Versatile Credit provides consumer-financing software that connects merchants, lenders, and consumers through point-of-sale solutions across online, in-store, and mobile channels. The company serves retailers and healthcare providers in the elective medical, home improvement, and retail sectors. Synchrony, trading at an attractive P/E ratio of 8.5, has shown strong momentum with a 35% stock price increase over the past six months.
PSG invested in Versatile Credit in 2023, during which time the company expanded its customer base and invested in its leadership team. The acquisition will allow Versatile Credit to continue developing its consumer financing solutions as part of Synchrony’s operations.
"The team’s collaborative approach and combination of operational support and domain expertise helped us take Versatile Credit to the next level," said Ed O’Donnell, Chief Executive Officer of Versatile Credit.
Chris Nesbitt, Managing Director at PSG, stated, "It has been a privilege to support Versatile Credit through this period of tremendous growth."
Weil, Gotshal & Manges LLP served as legal counsel to PSG, while Shea & Company acted as financial advisor on the transaction.
Synchrony, a consumer financing company, provides credit and banking products to consumers and supports businesses across various sectors including retail, health, and auto. The company has maintained dividend payments for 10 consecutive years and recently implemented aggressive share buybacks, according to InvestingPro, which offers 8 additional key insights about the company’s performance. Versatile Credit has been developing consumer credit optimization solutions for 20 years.

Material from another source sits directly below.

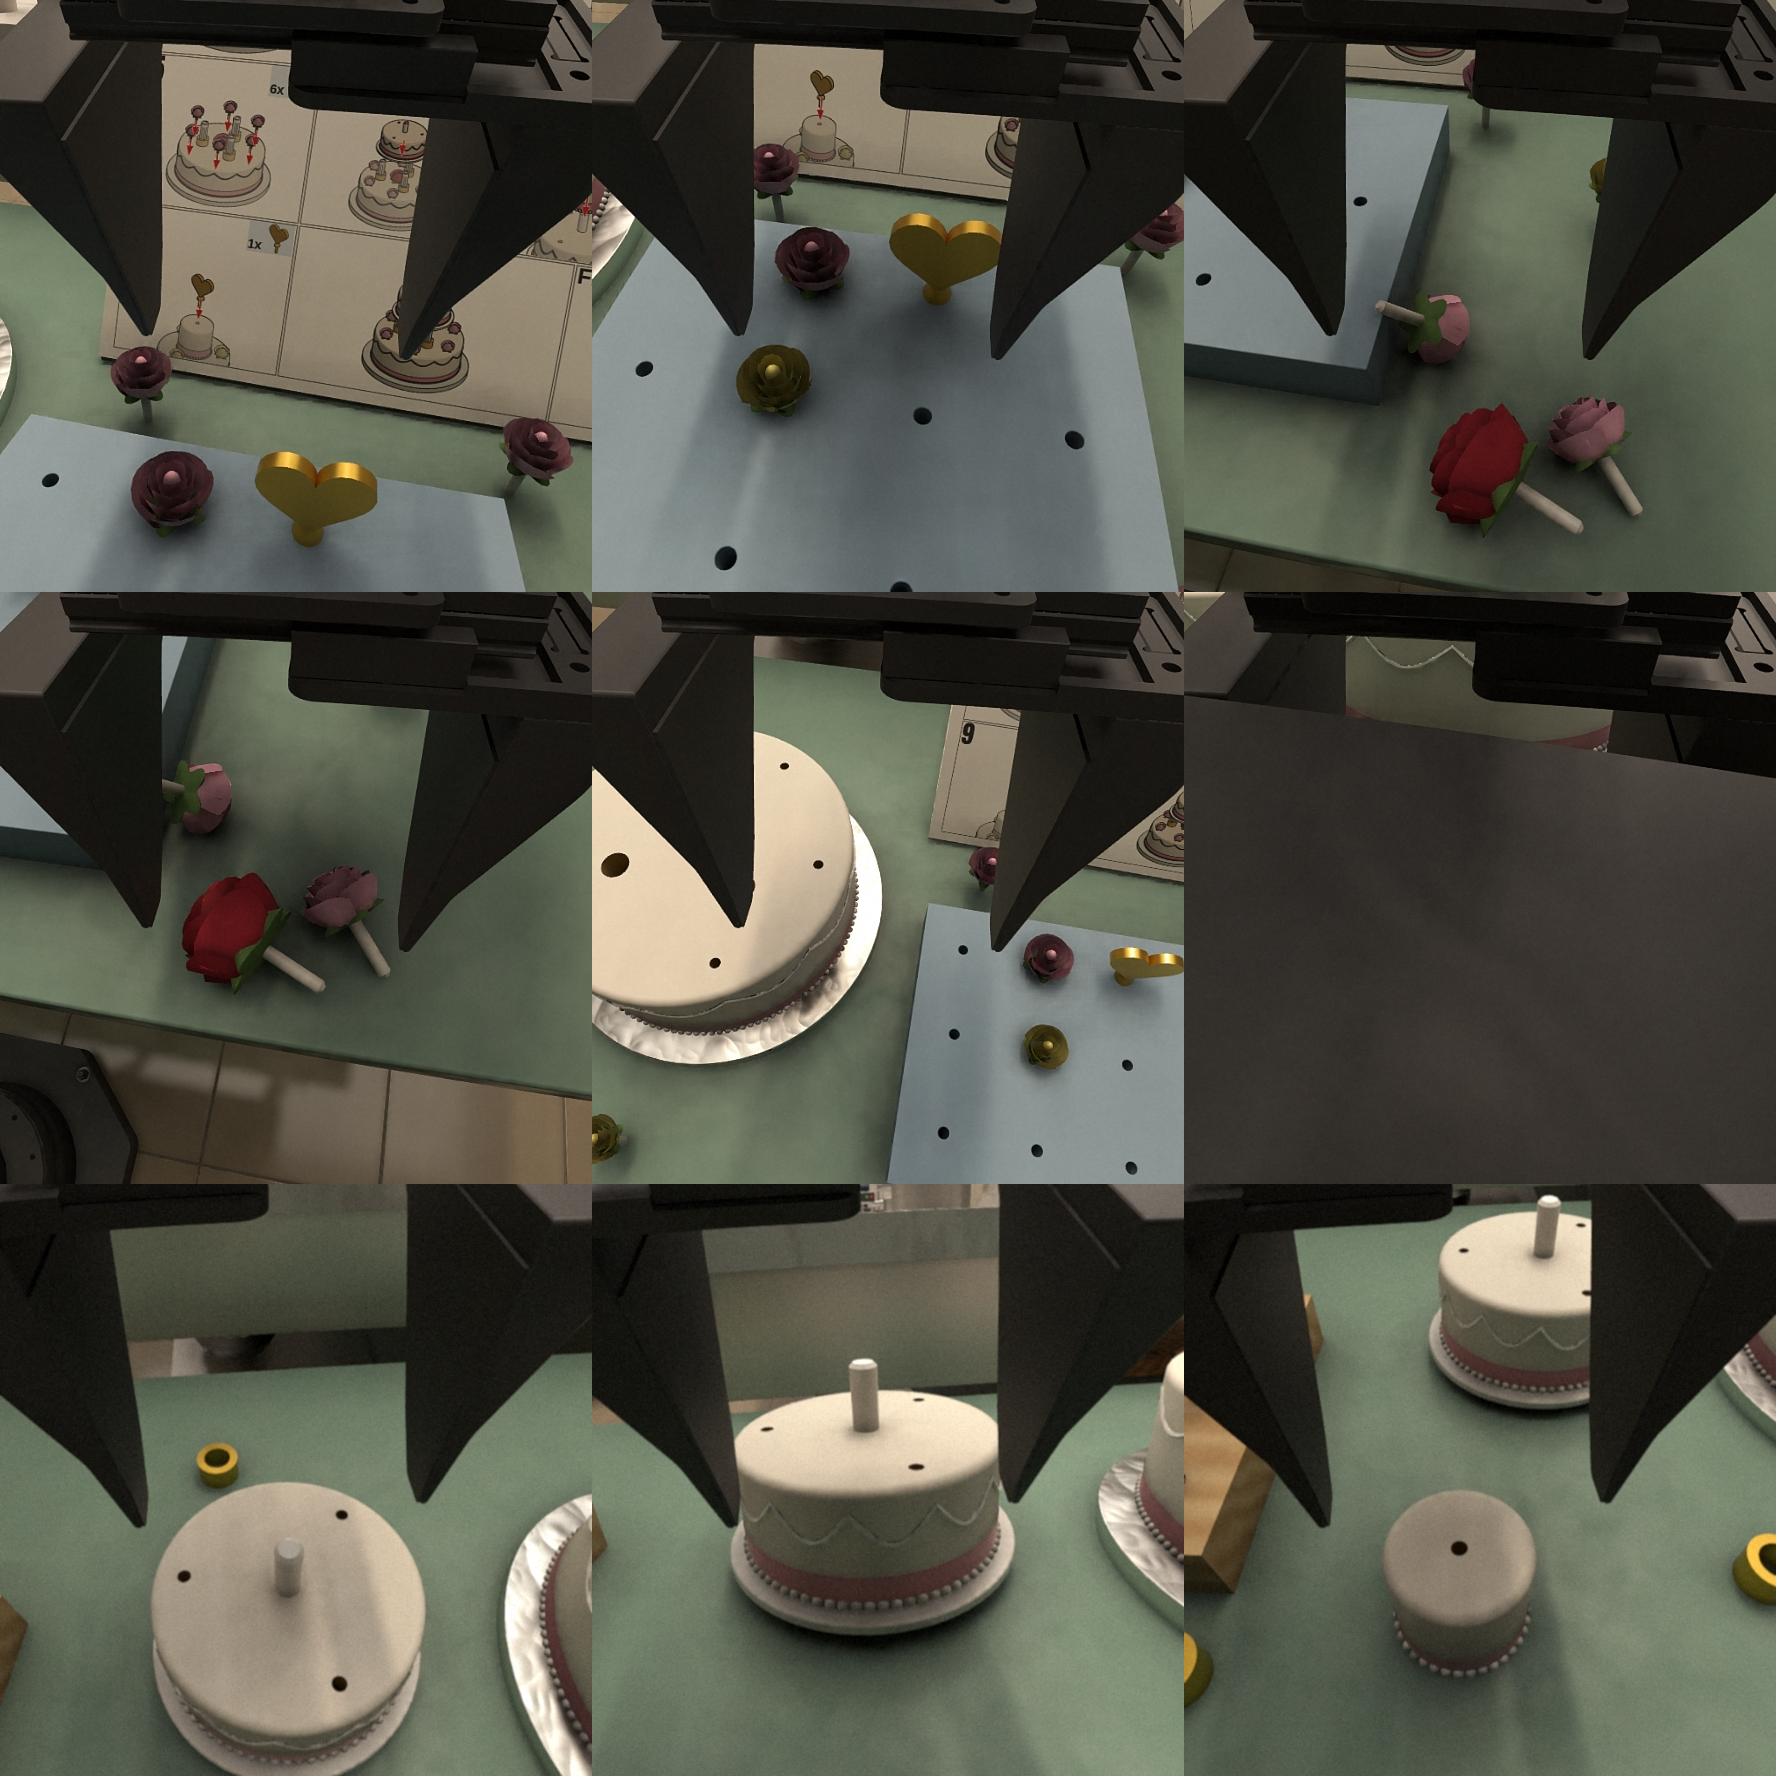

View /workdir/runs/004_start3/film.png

In other recent news, Synchrony Financial has seen several notable developments. JMP Securities raised its price target for Synchrony Financial to $88 from $77, maintaining a Market Outperform rating, following positive management commentary about credit performance. Additionally, BofA Securities increased its price target to $84, citing loan growth and maintaining a Buy rating. Synchrony also announced a new partnership with Audibel to offer financing options for hearing care services, which will be available at over 1,000 locations nationwide. In corporate governance news, Synchrony appointed Deborah Ellinger to its Board of Directors, effective October 1, 2025. Meanwhile, Capital One Financial faced a stock decline of 5.5% amid growing concerns about consumer credit quality and deteriorating consumer confidence. This selloff also affected other consumer finance firms, such as Affirm Holdings and Synchrony Financial, which experienced declines as well. These recent developments highlight the dynamic nature of the consumer finance sector.